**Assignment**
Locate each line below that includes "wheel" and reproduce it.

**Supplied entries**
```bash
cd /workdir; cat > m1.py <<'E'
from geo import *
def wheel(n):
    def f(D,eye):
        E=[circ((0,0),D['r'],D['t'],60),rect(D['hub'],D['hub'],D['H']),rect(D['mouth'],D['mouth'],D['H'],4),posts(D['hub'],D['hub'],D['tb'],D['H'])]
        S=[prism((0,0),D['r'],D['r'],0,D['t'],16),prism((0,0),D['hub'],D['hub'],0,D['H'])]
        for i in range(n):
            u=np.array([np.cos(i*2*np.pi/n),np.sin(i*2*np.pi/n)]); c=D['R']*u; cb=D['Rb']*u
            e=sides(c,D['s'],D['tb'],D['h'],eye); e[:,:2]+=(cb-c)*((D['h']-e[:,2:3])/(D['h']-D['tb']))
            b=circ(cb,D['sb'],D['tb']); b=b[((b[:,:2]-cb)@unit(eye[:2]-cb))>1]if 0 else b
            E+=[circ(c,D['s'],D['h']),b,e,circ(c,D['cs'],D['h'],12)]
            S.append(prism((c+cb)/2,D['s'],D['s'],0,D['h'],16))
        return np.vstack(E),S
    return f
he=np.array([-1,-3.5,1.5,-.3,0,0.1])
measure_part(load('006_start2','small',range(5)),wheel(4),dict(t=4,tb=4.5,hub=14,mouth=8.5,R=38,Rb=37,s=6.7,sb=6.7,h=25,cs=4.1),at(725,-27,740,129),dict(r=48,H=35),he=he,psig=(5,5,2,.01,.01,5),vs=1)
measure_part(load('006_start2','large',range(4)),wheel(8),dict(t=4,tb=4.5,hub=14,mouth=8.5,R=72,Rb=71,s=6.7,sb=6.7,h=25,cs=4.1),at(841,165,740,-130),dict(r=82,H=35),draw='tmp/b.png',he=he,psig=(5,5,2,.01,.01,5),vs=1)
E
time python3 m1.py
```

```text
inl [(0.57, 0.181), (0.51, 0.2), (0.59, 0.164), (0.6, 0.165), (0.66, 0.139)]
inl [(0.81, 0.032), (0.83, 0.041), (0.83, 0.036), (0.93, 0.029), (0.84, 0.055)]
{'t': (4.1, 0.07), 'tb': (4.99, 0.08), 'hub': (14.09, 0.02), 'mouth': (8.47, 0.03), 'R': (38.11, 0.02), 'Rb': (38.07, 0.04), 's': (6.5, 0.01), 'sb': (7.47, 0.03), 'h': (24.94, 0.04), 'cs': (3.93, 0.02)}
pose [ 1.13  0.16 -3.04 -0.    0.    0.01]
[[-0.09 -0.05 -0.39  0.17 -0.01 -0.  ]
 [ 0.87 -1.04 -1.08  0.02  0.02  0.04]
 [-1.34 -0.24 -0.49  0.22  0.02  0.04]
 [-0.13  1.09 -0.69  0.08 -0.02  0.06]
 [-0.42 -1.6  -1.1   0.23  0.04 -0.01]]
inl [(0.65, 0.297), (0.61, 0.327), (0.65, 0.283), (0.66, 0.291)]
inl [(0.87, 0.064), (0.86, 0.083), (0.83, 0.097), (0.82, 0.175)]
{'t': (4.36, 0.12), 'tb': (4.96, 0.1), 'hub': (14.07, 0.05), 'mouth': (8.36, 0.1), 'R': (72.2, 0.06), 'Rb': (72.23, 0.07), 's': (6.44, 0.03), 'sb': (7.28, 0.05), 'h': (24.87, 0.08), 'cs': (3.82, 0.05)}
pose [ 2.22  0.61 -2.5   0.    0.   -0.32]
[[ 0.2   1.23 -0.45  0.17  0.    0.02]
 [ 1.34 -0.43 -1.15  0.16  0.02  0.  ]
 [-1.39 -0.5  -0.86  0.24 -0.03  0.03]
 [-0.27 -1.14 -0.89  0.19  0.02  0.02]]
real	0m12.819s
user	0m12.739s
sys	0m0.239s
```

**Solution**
def wheel(n):
measure_part(load('006_start2','small',range(5)),wheel(4),dict(t=4,tb=4.5,hub=14,mouth=8.5,R=38,Rb=37,s=6.7,sb=6.7,h=25,cs=4.1),at(725,-27,740,129),dict(r=48,H=35),he=he,psig=(5,5,2,.01,.01,5),vs=1)
measure_part(load('006_start2','large',range(4)),wheel(8),dict(t=4,tb=4.5,hub=14,mouth=8.5,R=72,Rb=71,s=6.7,sb=6.7,h=25,cs=4.1),at(841,165,740,-130),dict(r=82,H=35),draw='tmp/b.png',he=he,psig=(5,5,2,.01,.01,5),vs=1)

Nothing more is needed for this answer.